Decent Start, Expecting Sequential Improvement

Aeon’s 1QFY18 core net profit of RM29.0m (+2.9& yoy, -46% qoq) came in broadly within our (22%) and consensus (24%) estimates. The opening of new malls in 2017 and a boost from festive sales during the quarter lifted revenue both on a yoy and qoq basis. The weaker qoq performance however was mainly due to seasonality and a better product mix during 4Q17. As we are feeling positive on consumer sentiments moving forward, we raise 2019-2020E earnings and maintain our BUY call with a higher TP of RM2.65.
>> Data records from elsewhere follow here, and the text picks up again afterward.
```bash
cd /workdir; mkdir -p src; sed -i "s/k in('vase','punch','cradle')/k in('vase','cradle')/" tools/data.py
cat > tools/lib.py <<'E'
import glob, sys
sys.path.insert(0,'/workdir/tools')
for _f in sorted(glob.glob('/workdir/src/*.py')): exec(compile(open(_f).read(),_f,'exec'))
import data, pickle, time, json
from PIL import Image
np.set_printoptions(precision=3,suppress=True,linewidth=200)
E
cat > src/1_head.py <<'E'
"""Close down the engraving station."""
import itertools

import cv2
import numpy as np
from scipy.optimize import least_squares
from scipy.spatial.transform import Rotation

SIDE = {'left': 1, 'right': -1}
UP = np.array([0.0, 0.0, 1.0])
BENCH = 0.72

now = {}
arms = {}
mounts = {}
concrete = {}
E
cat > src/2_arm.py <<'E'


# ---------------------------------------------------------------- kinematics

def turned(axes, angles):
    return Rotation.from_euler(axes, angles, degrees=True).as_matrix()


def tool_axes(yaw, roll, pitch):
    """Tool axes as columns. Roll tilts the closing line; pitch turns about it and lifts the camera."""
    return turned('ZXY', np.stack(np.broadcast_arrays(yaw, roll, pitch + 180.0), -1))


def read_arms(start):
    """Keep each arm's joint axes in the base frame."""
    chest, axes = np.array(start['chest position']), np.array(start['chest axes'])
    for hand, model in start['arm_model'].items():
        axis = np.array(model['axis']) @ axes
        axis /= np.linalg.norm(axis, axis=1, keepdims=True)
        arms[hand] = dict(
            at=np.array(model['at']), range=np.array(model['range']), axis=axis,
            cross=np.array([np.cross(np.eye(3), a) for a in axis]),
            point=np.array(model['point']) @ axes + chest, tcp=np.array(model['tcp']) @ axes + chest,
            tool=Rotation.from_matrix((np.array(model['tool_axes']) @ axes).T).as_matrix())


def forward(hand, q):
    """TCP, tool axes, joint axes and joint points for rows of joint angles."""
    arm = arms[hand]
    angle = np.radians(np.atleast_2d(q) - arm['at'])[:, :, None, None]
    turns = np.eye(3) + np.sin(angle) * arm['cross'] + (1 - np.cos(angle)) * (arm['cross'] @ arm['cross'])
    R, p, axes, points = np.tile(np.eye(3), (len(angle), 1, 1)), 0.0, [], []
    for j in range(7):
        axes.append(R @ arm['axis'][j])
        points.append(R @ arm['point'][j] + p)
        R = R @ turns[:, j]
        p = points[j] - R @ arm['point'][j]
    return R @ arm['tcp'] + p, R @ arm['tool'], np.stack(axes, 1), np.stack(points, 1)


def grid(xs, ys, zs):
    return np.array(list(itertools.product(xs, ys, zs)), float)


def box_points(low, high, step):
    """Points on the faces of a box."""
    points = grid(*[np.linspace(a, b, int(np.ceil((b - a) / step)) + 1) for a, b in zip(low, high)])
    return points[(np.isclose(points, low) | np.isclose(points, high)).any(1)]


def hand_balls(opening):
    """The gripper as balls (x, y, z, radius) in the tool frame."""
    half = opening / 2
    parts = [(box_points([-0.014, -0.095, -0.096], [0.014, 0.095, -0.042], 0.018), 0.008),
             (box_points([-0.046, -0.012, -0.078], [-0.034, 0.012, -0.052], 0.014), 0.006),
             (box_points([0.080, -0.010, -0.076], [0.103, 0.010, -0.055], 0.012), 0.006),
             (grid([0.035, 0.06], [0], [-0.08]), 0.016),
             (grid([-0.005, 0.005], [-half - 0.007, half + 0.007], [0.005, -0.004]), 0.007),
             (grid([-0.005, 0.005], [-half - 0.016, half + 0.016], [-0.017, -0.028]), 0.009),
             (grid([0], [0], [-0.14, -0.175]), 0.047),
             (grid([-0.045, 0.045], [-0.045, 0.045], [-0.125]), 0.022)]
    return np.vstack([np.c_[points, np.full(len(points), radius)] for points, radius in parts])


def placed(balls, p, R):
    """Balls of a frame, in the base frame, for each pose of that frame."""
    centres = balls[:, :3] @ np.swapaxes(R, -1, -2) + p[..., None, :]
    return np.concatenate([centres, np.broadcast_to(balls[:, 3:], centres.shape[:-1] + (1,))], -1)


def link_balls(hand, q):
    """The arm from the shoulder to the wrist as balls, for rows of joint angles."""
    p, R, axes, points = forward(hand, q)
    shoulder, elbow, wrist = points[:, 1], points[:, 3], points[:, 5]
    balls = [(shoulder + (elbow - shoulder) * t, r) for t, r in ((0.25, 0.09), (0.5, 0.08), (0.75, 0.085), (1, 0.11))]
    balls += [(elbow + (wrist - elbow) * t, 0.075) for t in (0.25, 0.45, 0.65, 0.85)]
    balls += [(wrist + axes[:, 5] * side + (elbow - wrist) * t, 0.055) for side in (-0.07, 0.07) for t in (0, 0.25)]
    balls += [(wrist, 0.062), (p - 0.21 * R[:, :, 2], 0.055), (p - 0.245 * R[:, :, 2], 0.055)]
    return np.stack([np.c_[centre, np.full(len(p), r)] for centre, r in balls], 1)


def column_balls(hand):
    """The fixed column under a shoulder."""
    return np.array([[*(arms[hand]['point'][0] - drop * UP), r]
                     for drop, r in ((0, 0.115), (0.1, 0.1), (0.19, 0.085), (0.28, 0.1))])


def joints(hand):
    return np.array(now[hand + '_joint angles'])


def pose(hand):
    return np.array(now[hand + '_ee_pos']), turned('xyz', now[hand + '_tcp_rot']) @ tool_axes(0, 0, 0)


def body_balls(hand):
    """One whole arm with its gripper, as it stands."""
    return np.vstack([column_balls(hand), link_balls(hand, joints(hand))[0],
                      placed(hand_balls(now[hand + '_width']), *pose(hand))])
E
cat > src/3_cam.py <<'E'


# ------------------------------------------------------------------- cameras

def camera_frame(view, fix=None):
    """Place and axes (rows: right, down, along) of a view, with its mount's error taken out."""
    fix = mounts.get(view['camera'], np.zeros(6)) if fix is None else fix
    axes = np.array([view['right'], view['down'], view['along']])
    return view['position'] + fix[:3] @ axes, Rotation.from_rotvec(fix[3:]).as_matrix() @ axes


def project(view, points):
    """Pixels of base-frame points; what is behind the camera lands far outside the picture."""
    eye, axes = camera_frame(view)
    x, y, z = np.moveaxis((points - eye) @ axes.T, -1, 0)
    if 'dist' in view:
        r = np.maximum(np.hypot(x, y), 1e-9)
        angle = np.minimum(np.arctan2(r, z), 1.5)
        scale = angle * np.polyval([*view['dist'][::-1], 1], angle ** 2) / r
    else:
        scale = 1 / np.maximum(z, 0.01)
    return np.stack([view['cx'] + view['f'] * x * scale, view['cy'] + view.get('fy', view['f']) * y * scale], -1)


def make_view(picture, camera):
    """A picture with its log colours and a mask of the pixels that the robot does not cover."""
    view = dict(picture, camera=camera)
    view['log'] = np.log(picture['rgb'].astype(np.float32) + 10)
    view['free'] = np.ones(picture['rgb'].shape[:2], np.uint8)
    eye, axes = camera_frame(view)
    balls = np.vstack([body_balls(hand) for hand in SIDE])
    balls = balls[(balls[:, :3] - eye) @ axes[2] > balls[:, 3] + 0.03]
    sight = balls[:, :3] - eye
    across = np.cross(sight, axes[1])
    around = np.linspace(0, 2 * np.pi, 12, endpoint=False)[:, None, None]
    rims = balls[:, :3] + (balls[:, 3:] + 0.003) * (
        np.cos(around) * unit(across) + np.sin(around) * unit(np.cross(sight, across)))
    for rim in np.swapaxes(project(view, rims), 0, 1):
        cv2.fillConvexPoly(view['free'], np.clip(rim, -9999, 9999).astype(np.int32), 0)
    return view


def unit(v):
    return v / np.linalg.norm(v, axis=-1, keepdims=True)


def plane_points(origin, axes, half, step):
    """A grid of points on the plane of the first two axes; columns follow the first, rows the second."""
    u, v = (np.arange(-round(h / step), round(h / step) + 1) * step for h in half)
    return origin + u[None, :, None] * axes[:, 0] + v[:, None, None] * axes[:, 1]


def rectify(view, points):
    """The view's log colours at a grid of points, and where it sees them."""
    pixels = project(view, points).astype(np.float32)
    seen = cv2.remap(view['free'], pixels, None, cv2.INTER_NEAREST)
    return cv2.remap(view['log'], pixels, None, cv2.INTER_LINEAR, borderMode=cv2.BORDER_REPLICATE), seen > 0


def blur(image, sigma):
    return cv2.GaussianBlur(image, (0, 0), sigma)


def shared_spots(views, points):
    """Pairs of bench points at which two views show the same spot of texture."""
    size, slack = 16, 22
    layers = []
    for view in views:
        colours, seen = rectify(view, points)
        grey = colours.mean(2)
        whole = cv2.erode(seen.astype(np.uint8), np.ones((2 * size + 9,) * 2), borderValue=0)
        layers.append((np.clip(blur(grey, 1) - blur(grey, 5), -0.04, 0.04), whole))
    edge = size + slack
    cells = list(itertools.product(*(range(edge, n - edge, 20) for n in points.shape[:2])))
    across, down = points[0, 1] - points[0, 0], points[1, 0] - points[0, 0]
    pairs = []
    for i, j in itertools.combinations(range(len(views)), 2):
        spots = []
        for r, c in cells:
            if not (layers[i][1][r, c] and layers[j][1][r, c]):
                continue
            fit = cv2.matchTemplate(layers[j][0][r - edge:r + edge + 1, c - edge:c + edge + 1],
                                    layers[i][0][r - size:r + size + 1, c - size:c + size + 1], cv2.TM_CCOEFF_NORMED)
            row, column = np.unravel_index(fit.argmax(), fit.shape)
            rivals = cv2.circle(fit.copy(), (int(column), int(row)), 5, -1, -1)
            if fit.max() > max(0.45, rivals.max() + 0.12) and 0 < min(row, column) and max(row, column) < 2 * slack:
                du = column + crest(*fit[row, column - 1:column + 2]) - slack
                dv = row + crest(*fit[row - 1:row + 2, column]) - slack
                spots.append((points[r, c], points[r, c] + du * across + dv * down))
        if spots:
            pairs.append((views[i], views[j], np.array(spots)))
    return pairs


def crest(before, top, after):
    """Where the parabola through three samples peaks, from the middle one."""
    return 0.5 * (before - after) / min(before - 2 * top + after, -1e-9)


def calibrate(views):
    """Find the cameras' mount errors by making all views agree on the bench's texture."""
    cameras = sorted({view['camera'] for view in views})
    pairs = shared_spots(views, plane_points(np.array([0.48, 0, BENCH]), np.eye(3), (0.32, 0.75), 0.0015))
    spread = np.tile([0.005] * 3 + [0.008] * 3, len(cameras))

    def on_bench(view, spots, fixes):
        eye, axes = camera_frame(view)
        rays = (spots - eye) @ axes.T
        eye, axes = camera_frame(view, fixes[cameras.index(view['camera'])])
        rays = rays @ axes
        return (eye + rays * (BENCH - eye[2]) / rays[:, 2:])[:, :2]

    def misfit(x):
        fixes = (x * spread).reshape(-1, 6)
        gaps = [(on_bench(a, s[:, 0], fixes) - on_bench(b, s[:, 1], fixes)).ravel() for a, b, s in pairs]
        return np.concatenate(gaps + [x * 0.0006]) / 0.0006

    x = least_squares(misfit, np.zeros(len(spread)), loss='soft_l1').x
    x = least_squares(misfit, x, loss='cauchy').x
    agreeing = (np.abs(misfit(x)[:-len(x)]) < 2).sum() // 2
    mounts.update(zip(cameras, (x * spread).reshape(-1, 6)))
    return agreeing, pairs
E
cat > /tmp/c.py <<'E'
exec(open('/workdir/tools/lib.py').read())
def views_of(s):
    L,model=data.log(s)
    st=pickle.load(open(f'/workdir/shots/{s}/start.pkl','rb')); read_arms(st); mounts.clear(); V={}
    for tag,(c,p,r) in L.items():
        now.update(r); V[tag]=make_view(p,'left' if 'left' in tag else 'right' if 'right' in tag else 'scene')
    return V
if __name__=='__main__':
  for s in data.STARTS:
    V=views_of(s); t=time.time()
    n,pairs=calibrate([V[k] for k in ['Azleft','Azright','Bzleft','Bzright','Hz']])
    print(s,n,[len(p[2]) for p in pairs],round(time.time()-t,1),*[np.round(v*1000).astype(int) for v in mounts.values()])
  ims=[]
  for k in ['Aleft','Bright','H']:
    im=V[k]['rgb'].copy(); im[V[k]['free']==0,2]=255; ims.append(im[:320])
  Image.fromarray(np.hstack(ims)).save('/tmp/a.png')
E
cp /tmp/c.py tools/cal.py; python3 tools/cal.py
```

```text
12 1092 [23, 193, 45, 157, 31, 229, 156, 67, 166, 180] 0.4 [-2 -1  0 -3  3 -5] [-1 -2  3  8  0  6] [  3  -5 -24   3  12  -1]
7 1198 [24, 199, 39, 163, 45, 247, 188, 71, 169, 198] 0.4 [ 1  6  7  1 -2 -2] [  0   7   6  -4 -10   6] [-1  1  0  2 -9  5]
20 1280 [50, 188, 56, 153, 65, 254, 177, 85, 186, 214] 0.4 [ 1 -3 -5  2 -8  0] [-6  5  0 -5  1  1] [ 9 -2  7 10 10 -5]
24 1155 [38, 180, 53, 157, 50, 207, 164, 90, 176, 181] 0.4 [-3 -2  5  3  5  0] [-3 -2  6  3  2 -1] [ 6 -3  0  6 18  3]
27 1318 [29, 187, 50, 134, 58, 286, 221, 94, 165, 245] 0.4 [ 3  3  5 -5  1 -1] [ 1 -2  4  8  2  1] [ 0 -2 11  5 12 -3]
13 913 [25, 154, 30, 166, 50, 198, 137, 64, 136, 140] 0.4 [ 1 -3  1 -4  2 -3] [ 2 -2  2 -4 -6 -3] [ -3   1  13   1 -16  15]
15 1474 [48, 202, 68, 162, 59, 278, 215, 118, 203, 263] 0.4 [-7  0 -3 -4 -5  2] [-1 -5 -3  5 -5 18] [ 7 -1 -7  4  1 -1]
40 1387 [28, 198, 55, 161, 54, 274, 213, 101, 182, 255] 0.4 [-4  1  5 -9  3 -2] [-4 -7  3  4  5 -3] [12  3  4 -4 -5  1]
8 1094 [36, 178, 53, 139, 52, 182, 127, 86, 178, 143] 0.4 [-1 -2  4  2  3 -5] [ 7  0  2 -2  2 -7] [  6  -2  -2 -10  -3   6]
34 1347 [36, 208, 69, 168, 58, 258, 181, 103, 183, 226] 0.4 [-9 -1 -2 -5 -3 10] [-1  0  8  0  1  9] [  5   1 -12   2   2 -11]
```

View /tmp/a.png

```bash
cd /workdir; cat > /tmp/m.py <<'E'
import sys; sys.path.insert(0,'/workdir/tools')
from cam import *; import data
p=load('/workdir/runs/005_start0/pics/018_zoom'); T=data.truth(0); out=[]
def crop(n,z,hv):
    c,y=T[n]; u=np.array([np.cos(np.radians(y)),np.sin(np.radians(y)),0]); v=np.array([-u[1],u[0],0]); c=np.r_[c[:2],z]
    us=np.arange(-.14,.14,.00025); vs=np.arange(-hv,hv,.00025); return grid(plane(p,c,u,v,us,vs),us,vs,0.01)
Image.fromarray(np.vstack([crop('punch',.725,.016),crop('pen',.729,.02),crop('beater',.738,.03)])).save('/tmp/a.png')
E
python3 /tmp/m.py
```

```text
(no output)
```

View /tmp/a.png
1QFY18 Core Net Profit Within Expectations

Aeon’s 1QFY18 revenue improved by 3.5% yoy, on the back of revenue growth of 3.4% in the retail division and 4.1% growth in the property management division. This was mainly due to contributions from the opening of Aeon Mall Bandar Dato’ Onn in Sept 2017 as well as contributions from shopping malls that were renovated and expanded in the 2017. EBIT margin also saw slight expansion on a yoy basis, leading to a 2.9% yoy increase in net profit to RM29m. This was broadly within our (22%) and consensus (24%) estimates.

Weaker Qoq Performance, Mainly Due to Seasonality

On a qoq basis, revenue increased by 4.4% due to festive season sales in 1Q18. However, core net profit was lower by 46% due to year end rebates during the end of 2017. Operating costs also crept up by 11% qoq, leading to lower margins. Note that fourth quarter EBIT margins are usually higher compared to the rest of the year: 8.0-10.6% for 2013-2017 vs 4.7-8.3% for 1Q during the same period, due to better product mix during the end of the year, we believe. (This note marks a transfer of coverage)

Maintain BUY With Higher TP of RM2.65

We maintain our 2018E forecasts but increase our 2019-2020 forecasts by 12-15% as we believe that rising consumer sentiment stemming from measures introduced by the current government will spur private consumption and benefit Aeon’s retailing revenue and improve rental income in the property management division. New mall openings in the upcoming years should provide steady income to Aeon. Maintain BUY with a higher TP of RM2.65 as we roll forward our valuations based on 26x 2019E EPS (5-year mean PE). Key risks: i) lower-than-expected domestic consumer spending; and ii) higher-than-expected operating expenses.